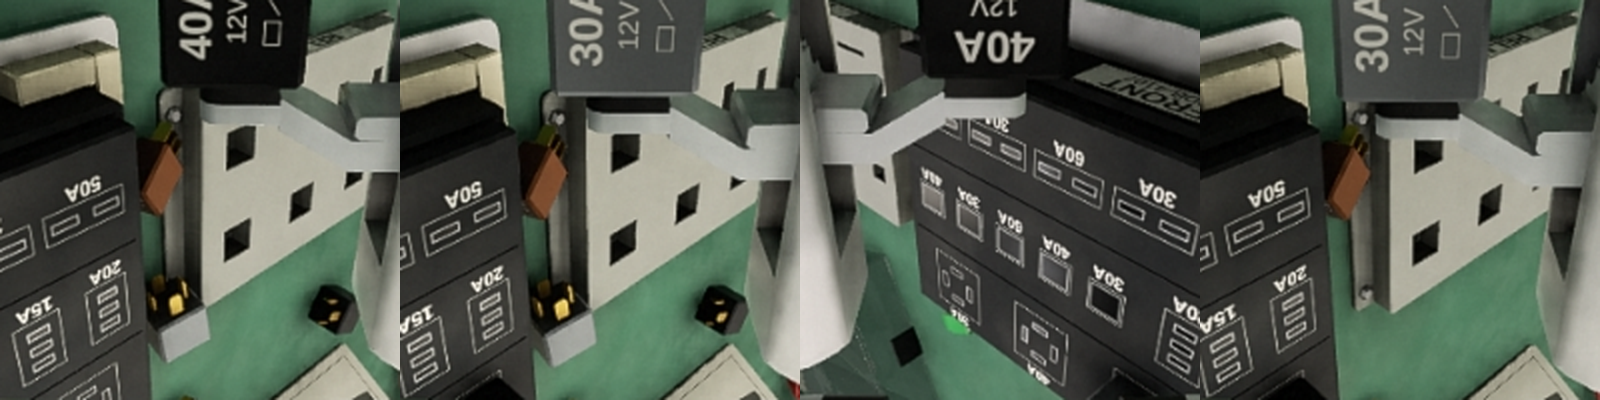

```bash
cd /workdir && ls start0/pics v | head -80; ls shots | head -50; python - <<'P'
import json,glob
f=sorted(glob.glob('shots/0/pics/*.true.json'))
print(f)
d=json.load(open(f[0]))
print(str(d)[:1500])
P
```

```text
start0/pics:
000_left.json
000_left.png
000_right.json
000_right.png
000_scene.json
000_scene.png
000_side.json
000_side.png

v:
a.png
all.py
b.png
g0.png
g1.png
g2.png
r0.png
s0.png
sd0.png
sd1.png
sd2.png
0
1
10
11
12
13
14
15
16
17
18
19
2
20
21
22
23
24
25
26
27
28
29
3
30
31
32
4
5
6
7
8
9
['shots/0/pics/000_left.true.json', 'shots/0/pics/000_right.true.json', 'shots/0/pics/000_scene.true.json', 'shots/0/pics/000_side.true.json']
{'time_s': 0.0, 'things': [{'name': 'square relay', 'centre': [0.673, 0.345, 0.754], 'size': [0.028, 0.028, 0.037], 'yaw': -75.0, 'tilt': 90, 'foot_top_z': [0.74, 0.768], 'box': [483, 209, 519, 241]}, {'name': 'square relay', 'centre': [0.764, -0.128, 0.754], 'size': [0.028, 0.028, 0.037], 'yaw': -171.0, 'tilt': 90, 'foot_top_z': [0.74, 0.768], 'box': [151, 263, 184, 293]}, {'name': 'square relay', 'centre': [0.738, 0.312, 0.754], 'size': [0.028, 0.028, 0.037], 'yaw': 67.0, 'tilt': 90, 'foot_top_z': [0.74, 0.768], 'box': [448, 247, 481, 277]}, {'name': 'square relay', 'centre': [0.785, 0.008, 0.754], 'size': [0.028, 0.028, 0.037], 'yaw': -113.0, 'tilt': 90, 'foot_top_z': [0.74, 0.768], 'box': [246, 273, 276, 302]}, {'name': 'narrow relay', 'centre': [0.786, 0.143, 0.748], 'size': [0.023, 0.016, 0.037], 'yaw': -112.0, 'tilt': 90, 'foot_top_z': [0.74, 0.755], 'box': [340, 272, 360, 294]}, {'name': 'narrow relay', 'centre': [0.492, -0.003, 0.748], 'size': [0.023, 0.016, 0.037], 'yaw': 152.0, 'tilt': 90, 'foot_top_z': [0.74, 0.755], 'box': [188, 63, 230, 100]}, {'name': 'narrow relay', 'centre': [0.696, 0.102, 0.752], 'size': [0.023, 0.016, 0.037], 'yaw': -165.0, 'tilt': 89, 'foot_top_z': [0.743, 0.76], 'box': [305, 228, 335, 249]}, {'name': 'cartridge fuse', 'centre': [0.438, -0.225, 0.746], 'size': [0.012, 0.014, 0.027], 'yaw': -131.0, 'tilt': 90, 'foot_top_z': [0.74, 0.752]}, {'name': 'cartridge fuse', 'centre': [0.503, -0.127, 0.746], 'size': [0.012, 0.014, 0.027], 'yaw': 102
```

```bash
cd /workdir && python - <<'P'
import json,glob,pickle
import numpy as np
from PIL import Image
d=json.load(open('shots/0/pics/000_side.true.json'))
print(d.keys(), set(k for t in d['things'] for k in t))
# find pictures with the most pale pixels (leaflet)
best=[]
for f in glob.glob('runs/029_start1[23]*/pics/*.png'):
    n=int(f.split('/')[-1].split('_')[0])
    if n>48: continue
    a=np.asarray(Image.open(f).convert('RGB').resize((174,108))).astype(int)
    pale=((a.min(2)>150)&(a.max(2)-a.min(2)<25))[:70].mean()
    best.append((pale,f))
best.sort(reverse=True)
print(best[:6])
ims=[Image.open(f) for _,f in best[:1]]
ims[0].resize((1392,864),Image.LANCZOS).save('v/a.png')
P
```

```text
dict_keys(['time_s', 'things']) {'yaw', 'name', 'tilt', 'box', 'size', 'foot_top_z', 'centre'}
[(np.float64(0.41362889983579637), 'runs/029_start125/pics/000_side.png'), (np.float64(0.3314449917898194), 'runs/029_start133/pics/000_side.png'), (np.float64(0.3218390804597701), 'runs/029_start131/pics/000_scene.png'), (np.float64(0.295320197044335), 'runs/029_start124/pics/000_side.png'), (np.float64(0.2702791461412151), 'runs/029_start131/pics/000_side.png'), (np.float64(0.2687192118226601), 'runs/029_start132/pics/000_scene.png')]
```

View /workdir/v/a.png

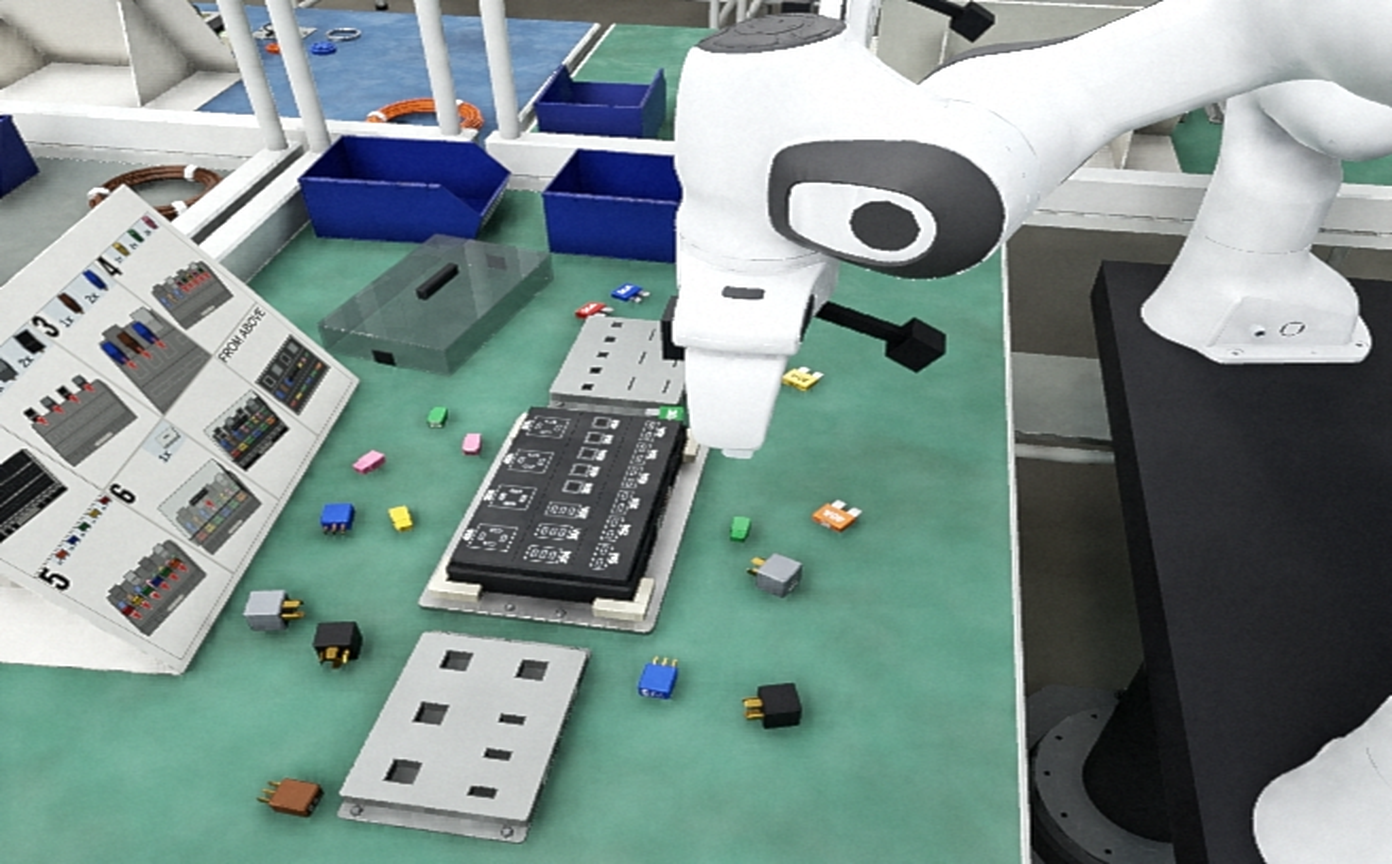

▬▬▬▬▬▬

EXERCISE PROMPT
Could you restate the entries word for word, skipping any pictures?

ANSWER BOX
```bash
cd /workdir && ls start0/pics v | head -80; ls shots | head -50; python - <<'P'
import json,glob
f=sorted(glob.glob('shots/0/pics/*.true.json'))
print(f)
d=json.load(open(f[0]))
print(str(d)[:1500])
P
```

```text
start0/pics:
000_left.json
000_left.png
000_right.json
000_right.png
000_scene.json
000_scene.png
000_side.json
000_side.png

v:
a.png
all.py
b.png
g0.png
g1.png
g2.png
r0.png
s0.png
sd0.png
sd1.png
sd2.png
0
1
10
11
12
13
14
15
16
17
18
19
2
20
21
22
23
24
25
26
27
28
29
3
30
31
32
4
5
6
7
8
9
['shots/0/pics/000_left.true.json', 'shots/0/pics/000_right.true.json', 'shots/0/pics/000_scene.true.json', 'shots/0/pics/000_side.true.json']
{'time_s': 0.0, 'things': [{'name': 'square relay', 'centre': [0.673, 0.345, 0.754], 'size': [0.028, 0.028, 0.037], 'yaw': -75.0, 'tilt': 90, 'foot_top_z': [0.74, 0.768], 'box': [483, 209, 519, 241]}, {'name': 'square relay', 'centre': [0.764, -0.128, 0.754], 'size': [0.028, 0.028, 0.037], 'yaw': -171.0, 'tilt': 90, 'foot_top_z': [0.74, 0.768], 'box': [151, 263, 184, 293]}, {'name': 'square relay', 'centre': [0.738, 0.312, 0.754], 'size': [0.028, 0.028, 0.037], 'yaw': 67.0, 'tilt': 90, 'foot_top_z': [0.74, 0.768], 'box': [448, 247, 481, 277]}, {'name': 'square relay', 'centre': [0.785, 0.008, 0.754], 'size': [0.028, 0.028, 0.037], 'yaw': -113.0, 'tilt': 90, 'foot_top_z': [0.74, 0.768], 'box': [246, 273, 276, 302]}, {'name': 'narrow relay', 'centre': [0.786, 0.143, 0.748], 'size': [0.023, 0.016, 0.037], 'yaw': -112.0, 'tilt': 90, 'foot_top_z': [0.74, 0.755], 'box': [340, 272, 360, 294]}, {'name': 'narrow relay', 'centre': [0.492, -0.003, 0.748], 'size': [0.023, 0.016, 0.037], 'yaw': 152.0, 'tilt': 90, 'foot_top_z': [0.74, 0.755], 'box': [188, 63, 230, 100]}, {'name': 'narrow relay', 'centre': [0.696, 0.102, 0.752], 'size': [0.023, 0.016, 0.037], 'yaw': -165.0, 'tilt': 89, 'foot_top_z': [0.743, 0.76], 'box': [305, 228, 335, 249]}, {'name': 'cartridge fuse', 'centre': [0.438, -0.225, 0.746], 'size': [0.012, 0.014, 0.027], 'yaw': -131.0, 'tilt': 90, 'foot_top_z': [0.74, 0.752]}, {'name': 'cartridge fuse', 'centre': [0.503, -0.127, 0.746], 'size': [0.012, 0.014, 0.027], 'yaw': 102
```

```bash
cd /workdir && python - <<'P'
import json,glob,pickle
import numpy as np
from PIL import Image
d=json.load(open('shots/0/pics/000_side.true.json'))
print(d.keys(), set(k for t in d['things'] for k in t))
# find pictures with the most pale pixels (leaflet)
best=[]
for f in glob.glob('runs/029_start1[23]*/pics/*.png'):
    n=int(f.split('/')[-1].split('_')[0])
    if n>48: continue
    a=np.asarray(Image.open(f).convert('RGB').resize((174,108))).astype(int)
    pale=((a.min(2)>150)&(a.max(2)-a.min(2)<25))[:70].mean()
    best.append((pale,f))
best.sort(reverse=True)
print(best[:6])
ims=[Image.open(f) for _,f in best[:1]]
ims[0].resize((1392,864),Image.LANCZOS).save('v/a.png')
P
```

```text
dict_keys(['time_s', 'things']) {'yaw', 'name', 'tilt', 'box', 'size', 'foot_top_z', 'centre'}
[(np.float64(0.41362889983579637), 'runs/029_start125/pics/000_side.png'), (np.float64(0.3314449917898194), 'runs/029_start133/pics/000_side.png'), (np.float64(0.3218390804597701), 'runs/029_start131/pics/000_scene.png'), (np.float64(0.295320197044335), 'runs/029_start124/pics/000_side.png'), (np.float64(0.2702791461412151), 'runs/029_start131/pics/000_side.png'), (np.float64(0.2687192118226601), 'runs/029_start132/pics/000_scene.png')]
```

View /workdir/v/a.png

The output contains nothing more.